Menteri urusan Bumiputra Nigel Scullion menyatakan dana sebesar 28 juta dollar (Rp 299 miliar) akan dihabiskan untuk 40 komunitas terpencil di Wilayah Utara, Australia Barat, Queensland, New South Wales dan Australia Selatan.
Program ini akan meliputi lebih dari 40 sekolah, dan akan ada satu petugas mengawasi 20 siswa.
Selama lima tahun terakhir, sekolah-sekolah tersebut memiliki tingkat kehadiran siswa di bawah 70 persen.
Diharapkan, skema ini akan menarik pekerja bumiputra juga, yang akan bekerja langsung dengan keluarga-keluarga yang terkait agar anak-anak menghadiri sekolah.
Para petugas akan mendatangi rumah-rumah setiap hari untuk membujuk anak-anak ke sekolah dan mencari tahu alasan mereka absen.
Menurut Scullion, pengalaman pribadinya menunjukkan bahwa ada standar yang berbeda bagi anak bumiputra dan non-bumiputra.
“Di metropolitan seperti Darwin, saat anak saya bolos dan bermain dengan anak-anak Aborigin, saya langsung ditelepon dan ada respon cepat,” ceritanya, “Namun, anak saya memberitahu bahwa teman bermain mereka tidak mendapat respon serupa.”
Petugas pengawas bolos adalah model lama yang berhasil, jelas Scullion. “Kalau waktu saya sekolah dulu tak ada petugas pengawas kehadiran, saya tak akan menghadiri sekolah dan tidak mendapat pendidikan dan kesempatan yang saya dapatkan,” ceritanya.
Menurut Scullion, ada pilihan yang bersifat menghukum sebagai cara mengatasi persoalan membolos, namun ia tak yakin cara macam itu berhasil.
Chris Sarra, ketua Stronger Smarter Institute, yang berusaha memperbaiki harapan seputar pendidikan bumiputra, mengatakan bahwa siswa cenderung membolos bila tak tertarik dengan sekolah.
Para petugas pengawas kehadiran akan bisa membuat perubahan berarti bila sekolah merangkul siswa-siswanya.

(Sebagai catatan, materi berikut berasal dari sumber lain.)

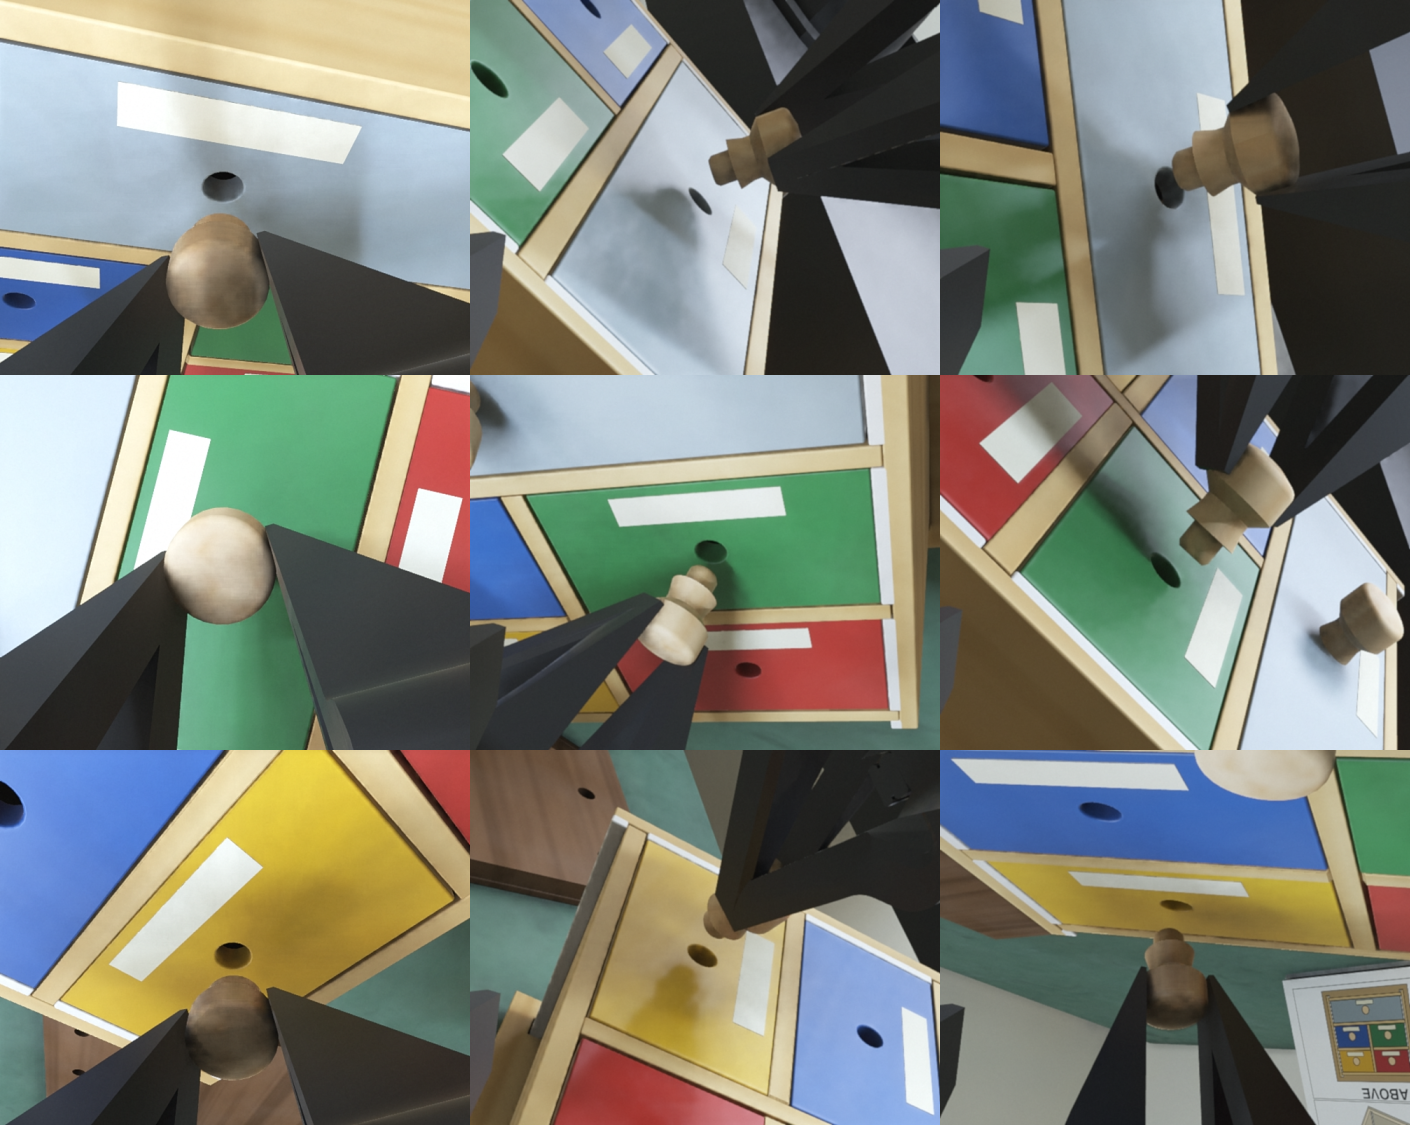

“Bila dilakukan dengan cara yang berdasarkan kekuatan, tidak berasumsi bahwa masalah hanya berasal dari keluarga atau komunitas,” jelas Sarra, “Sekolah harus membuat beberapa perubahan mengenai apa yang mereka lakukan untuk memastikan bahwa mereka pantas dihadiri oleh siswa.”